How about when it comes to spiritual matters? Are you content with God’s leadership. Moses and the people both had to come to terms with God’s way being higher than our ways and that his way is a good way that provides life. We still are downright foolish when we question his leadership. Have you ever thought “how come when I sit here and pray for something once God doesn’t jump into action for me and give me everything I want and delusionally demand? What’s wrong with him? How come life isn’t perfect for me?” This world is sinful and so are we. It can not be perfect and neither can we. Grumbling about God and grasping instead at our wants is a lot like hustling over to our stash of sins only to find what we hope to horde to contain (as it was for the greedy ones of the Israelites) smelly spoil, magots, and decay. Sin brings us nothing but spiritual famine and final death.

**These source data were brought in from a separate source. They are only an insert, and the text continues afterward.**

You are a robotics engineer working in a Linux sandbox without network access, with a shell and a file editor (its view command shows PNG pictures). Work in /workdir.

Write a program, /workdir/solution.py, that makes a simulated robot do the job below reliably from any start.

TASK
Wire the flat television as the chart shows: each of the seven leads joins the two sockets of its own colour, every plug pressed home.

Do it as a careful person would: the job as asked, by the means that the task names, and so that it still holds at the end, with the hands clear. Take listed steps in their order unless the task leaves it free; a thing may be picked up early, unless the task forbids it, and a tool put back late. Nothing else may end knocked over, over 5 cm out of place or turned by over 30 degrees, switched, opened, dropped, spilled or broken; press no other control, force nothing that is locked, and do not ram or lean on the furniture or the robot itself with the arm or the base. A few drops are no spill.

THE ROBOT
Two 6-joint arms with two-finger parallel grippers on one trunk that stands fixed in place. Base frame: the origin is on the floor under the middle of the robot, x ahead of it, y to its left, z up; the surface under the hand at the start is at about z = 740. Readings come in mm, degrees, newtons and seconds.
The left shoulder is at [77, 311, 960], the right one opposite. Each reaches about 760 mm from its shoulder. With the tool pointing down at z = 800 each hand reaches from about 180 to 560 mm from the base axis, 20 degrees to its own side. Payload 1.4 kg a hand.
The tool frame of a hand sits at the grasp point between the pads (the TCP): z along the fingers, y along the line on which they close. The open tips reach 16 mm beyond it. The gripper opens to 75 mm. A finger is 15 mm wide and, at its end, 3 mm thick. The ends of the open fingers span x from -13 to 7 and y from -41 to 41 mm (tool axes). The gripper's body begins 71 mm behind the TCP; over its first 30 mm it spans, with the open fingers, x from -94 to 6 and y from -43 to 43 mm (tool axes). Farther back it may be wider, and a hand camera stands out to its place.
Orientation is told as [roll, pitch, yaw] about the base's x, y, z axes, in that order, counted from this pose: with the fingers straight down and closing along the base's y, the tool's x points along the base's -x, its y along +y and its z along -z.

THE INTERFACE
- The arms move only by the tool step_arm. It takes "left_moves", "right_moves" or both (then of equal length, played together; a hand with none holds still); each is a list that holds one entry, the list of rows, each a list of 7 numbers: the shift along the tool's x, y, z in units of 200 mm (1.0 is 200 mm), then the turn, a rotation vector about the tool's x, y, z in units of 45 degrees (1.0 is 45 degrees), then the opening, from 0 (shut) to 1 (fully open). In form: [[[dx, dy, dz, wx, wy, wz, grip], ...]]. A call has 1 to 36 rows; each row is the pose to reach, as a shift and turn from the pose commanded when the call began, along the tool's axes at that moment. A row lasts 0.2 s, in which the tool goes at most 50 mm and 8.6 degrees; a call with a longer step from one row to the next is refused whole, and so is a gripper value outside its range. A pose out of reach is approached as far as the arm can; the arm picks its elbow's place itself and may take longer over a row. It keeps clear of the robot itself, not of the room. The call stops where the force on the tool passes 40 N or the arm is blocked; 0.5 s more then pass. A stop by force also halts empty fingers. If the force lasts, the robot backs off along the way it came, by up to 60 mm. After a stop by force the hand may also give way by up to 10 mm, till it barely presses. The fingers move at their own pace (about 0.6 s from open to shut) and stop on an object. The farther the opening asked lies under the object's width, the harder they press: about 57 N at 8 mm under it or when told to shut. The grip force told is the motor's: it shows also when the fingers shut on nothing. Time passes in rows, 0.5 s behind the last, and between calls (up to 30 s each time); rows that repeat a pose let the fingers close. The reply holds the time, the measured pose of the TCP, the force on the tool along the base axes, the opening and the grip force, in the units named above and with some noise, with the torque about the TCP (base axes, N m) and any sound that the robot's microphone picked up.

Dear believer, feast instead on the manna God gives you from heaven. Feast instead on God’s Word for there you will be given truth about Jesus. Feast instead on salvation through Christ alone. Feast on the life he richly provides you. God’s Word spreads a table full of truth in front of us through the gospel. God sets the table through Old Testament prophecy concerning all that the promised Savior would do. Jesus is that main course whose perfect life and innocent death on the cross forgave our sins. Knowing that, feeds the hunger we had in our souls by nature and gives us life. His teachings are now like all the different dishes at a giant feast. For “The kingdom of God is like” this delicious delicacy over here and “the love of the Father is like that” rich and wonderful comfort food over there – his teachings and his words are what our hearts want to consume. He nourishes our faith and gives us contentment with him.
How did Jesus say it in our gospel lesson today? “I tell you the truth, it is not Moses who has given you the bread from heaven, but it is my Father who gives you the true bread from heaven. For the bread of God is he who comes down from heaven and gives life to the world.” “Sir,” they said, “from now on give us this bread.” Then Jesus declared, “I am the bread of life. He who comes to me will never go hungry, and he who believes in me will never be thirsty.” “Here is life!” Jesus proclaims. “It comes through me! I am the manna for your soul!” Even if you or I should ever go physically hungry, we still have Jesus. We have him who is our manna, and we have satisfaction with him for this life and for the heavenly rest yet to come in eternity.
Dear friends, feast on the truths God gives to you in his Word. Share the riches of your life-giving Savior – he wants to be shared with others. Rejoice in God’s constant blessings of both body and soul. All our clamoring in the world will come to an end, and as true contentment with Christ is served to you. Find rest today and forever in Jesus. Amen.